J Neurol Surg B Skull Base 2018; 79(S 01): S1-S188
DOI: 10.1055/s-0038-1633479
Oral Presentations
Georg Thieme Verlag KG Stuttgart · New York

Ideal Trajectory Planning for Combined Endoscopic Third Ventriculostomy and Pineal Region Biopsy: A Volumetric Analysis of Brain at Risk

Brandon D. Liebelt
1   Barrow Neurological Institute, Phoenix, Arizona, United States
,
Fangxiang Chen
1   Barrow Neurological Institute, Phoenix, Arizona, United States
,
Antonio Biroli
1   Barrow Neurological Institute, Phoenix, Arizona, United States
,
Peter Nakaji
1   Barrow Neurological Institute, Phoenix, Arizona, United States
› Institutsangaben
Weitere Informationen

Publikationsverlauf

Publikationsdatum:
02. Februar 2018 (online)

 

Background Pineal region tumors are intimately associated with the ventricular system, being bounded ventrally by the third ventricle. Patients most commonly present with symptoms secondary to obstructive hydrocephalus making cerebrospinal fluid diversion an essential part of treatment. Alternatively, an endoscopic third ventriculostomy can be performed at the same time as tumor biopsy. This can either be performed through a single burr hole or two separate entry points. Utilizing two entry points would theoretically limit the amount of damage to underlying brain parenchyma by minimizing wanding between the two targets. We investigated the volume of brain undergoing potential injury during ETV and tumor biopsy with one- or two-burr hole utilization.

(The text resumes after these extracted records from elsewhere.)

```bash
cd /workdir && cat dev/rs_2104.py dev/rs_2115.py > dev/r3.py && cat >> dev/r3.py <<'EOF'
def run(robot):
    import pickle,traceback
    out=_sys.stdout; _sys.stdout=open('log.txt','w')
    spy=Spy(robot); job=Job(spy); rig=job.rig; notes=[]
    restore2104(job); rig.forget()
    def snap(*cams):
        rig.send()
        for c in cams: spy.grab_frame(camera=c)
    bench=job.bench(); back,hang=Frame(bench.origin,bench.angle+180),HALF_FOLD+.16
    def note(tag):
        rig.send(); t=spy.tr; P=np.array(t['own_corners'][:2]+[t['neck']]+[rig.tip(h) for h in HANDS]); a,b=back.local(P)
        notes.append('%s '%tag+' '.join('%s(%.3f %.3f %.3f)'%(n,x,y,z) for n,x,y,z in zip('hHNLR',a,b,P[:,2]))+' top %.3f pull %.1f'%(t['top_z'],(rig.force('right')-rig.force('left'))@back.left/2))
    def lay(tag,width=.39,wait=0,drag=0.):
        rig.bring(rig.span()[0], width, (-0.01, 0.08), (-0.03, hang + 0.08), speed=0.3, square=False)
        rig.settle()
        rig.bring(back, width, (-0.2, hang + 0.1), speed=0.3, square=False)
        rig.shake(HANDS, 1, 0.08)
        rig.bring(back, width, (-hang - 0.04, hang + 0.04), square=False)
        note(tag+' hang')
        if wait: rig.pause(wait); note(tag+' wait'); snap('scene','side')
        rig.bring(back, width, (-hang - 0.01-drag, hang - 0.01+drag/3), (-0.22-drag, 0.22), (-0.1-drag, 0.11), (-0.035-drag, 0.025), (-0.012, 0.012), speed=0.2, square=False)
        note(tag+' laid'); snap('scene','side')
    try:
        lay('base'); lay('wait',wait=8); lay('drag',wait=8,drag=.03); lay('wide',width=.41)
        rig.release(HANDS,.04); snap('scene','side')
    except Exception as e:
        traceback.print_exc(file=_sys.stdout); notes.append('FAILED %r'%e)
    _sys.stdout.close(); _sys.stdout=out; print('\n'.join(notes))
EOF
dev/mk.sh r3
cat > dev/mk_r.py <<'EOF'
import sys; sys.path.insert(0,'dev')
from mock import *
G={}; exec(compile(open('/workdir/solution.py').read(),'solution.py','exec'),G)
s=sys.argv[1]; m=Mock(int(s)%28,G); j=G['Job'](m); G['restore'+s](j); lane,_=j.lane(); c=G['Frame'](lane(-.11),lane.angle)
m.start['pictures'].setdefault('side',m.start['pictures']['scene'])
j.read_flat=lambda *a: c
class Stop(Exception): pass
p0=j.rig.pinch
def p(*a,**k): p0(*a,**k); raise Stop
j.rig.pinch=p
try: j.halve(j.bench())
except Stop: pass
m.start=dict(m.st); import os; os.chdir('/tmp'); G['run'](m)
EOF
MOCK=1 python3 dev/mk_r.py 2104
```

Methods The authors retrospectively reviewed patients with pineal region masses at Saint Joseph's Hospital between April 2000 and August 2010. Two approaches were simulated with volumetric image-guided system on the stealth brain magnetic resonance imaging (MRI) or head computer tomography (CT) scans. The objective in the present study was to compare the volume of brain parenchyma and fornix that may be damaged with utilization of one- versus two-burr holes.

Results The calculated ideal entry point for ETV in two separate burr hole approach was 25.8 ± 6 mm from the midline and 11.4 ± 9 mm behind the coronal suture. The distance from the outer table of the skull to the target on the tuber cinereum was 90.1 ± 5 mm. The ideal entry point for tumor biopsy in two-burr hole approach was 25.7 ± 8 mm from the midline and 53.7 ± 14 mm in frontal of the coronal suture. With a single-burr hole approach, the volume of brain parenchyma susceptible to damage was 852 ± 440 mm3 (mean ± SD). The volume of brain parenchyma susceptible to damage with two-burr hole approach was 2,159 ± 474 mm3 (p < 0.0001, paired t-test). The single-burr hole approach required fornical shift at a length of 14 ± 3 mm, whereas the shift of the fornix in two-burr hole approach was minimal.

Conclusion Volumetric analysis suggests that utilizing a single-burr hole for both ETV and tumor biopsy is likely to traumatize less brain parenchyma than using two separate burr holes. However, the single-burr hole approach predisposes the fornix to stretch injury, whereas utilizing two separate burr holes minimizes this risk. These results should be considered when selecting approaches for individual patients. The authors recommend tailoring entry points for individual patient anatomy and not subscribing to a one-size-fits-all approach.